Однажды Ганька не вытерпел и вмешался в разговор взрослых. Как-то Андрей Чубатов рассказал, что во время войны побывал он в Турции и повидал Арарат. Ганька же верил, что был когда-то на свете всемирный потоп, от которого спасся один лишь Ной в своем ковчеге, потому и спросил он, стоит ли еще на вершине святой горы Ноев ковчег.
– Ноев ковчег? – переспросил Чубатов и вдруг разразился безудержным смехом: – Эх ты, зеленая ягодка! Веришь, чудак, в поповскую брехню, а еще красный партизан. Пороть тебя некому…
Ганька с обидой и недоумением уставился на Чубатова. Но тут за него неожиданно вступился госпитальный печник и столяр Ефим Полуэктов. Он прикрикнул на Чубатова:
– Зря, казак, зубы над парнем скалишь! Ты и сам недалеко от него ушел. Тоже медный крест на вороге носишь.
– Это ты меня здорово поддел, товарищ Полуэктов, – согласился, краснея, Чубатов. – Верно, ношу я крестик. Только не медный, а серебряный. Мне его покойная мать на шею надела, когда на ту войну провожала. Не шибко я и верю в него, а ношу. Вреда от него не будет, а насчет пользы не нам судить.
– Вот то-то и оно! – усмехнулся в усы Полуэктов. – Над парнем смеешься, а сам тоже с богом хитришь и двурушничаешь. Я тебя не осуждаю. Да и с какой стати осуждать буду, если я тоже вроде тебя. Как случится туго, так и вспоминаю про бога, слабость характера показываю. Под Убиенной вон все молитвы перечитал, какие только знаю.

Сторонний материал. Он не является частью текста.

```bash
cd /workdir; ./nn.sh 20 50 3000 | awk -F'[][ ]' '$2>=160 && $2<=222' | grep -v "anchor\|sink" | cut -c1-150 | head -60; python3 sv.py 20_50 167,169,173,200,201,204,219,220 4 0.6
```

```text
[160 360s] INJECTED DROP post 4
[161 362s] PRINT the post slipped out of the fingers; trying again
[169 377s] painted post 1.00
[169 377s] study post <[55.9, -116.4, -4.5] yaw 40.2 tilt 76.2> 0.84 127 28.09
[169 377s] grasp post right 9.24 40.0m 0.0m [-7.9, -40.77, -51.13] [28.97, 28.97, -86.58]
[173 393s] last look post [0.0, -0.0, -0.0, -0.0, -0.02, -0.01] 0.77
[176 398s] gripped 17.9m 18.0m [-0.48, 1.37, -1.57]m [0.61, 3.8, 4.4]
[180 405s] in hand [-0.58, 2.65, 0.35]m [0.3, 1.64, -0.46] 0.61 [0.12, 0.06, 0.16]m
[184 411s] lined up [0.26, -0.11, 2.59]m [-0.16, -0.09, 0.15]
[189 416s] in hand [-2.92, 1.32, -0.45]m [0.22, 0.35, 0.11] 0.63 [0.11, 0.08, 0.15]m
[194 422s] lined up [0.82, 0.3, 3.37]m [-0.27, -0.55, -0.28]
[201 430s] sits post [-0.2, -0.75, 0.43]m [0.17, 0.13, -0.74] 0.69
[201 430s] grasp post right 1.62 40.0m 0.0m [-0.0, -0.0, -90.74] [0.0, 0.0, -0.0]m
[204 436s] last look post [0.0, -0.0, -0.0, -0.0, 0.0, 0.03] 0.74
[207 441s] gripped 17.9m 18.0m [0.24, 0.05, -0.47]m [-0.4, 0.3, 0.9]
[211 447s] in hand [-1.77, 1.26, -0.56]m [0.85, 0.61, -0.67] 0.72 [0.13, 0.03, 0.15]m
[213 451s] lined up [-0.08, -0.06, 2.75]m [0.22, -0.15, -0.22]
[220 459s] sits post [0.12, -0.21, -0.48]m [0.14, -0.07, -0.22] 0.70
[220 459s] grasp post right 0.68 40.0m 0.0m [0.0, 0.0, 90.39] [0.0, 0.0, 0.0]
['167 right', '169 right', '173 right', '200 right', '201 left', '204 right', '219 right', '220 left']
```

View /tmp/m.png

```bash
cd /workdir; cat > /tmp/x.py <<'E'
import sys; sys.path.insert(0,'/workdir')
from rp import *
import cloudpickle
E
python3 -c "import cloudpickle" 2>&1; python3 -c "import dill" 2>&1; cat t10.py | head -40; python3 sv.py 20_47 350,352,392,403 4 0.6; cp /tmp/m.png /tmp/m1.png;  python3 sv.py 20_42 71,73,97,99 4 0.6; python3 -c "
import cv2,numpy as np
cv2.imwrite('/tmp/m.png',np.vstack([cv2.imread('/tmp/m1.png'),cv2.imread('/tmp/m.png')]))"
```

На этом все бы и кончилось, если бы не Семиколенко, дюжий дядька в расстегнутой бязевой рубахе, с рукой на перевязи. Он презрительно бросил Полуэктову:
– Какой же ты после этого, Ефим, партизан? С оглядкой на господа бога свободу не завоюешь. Бог – он, как и попы, против свободы для бедных. Он за старые порядки стоит.
– Брось ты, Семиколенко, трепаться! – возмутился Полуэктов. – И как у тебя язык поворачивается такие слова говорить? Бог, он молчит, а потом возьмет да и все сразу припомнит.
На это Семиколенко с дерзким смешком ответил:
– Ничего не припомнит. Наказать ему меня никак невозможно.
– Это почему же?
– А потому, что его нет и сроду не было. Его на нашу беду попы да буржуи выдумали. Тысячи лет пугали богом нас, грешных, чтобы на нашей шее ездить.
– Ну, пошел молоть! – огорченно махнул рукой, раздувая усы, Полуэктов. – Слушать тебя тошно, безбожник ты этакий.
– Не любо, так не слушай. Никто тебя силком не принуждает. А только я голову на отрез дам, что бога нет. И никто мне не докажет, что я ошибаюсь.
Впервые в жизни Ганька видел человека, который не признавал бога и во всеуслышание заявлял об этом. От такого кощунства у него мороз пробежал по коже. С испугом и удивлением глядя на рыжего самоуверенного приискателя, он жалел его, как заведомо обрекающего себя на вечные муки в аду. Зажмурясь и содрогаясь, ждал он, что грянет гром и карающая молния испепелит несчастного безбожника. Но Семиколенко стоял как ни в чем не бывало и посмеивался, не испытывая ни страха, ни угрызения совести.
С тех пор Ганька с острым любопытством приглядывался к Семиколенко, прислушивался к его словам. Непонятным и недобрым человеком казался ему добродушный и доброжелательный к людям здоровяк приискатель.
И когда Семиколенко поправился и уезжал в свой полк, Ганька даже не захотел к нему подойти и проститься.
3
Наступил август с обильными росами, с вечерними и утренними туманами. В тайге созревали ягоды, под каждым деревом вылезали из прошлогодней листвы грибы.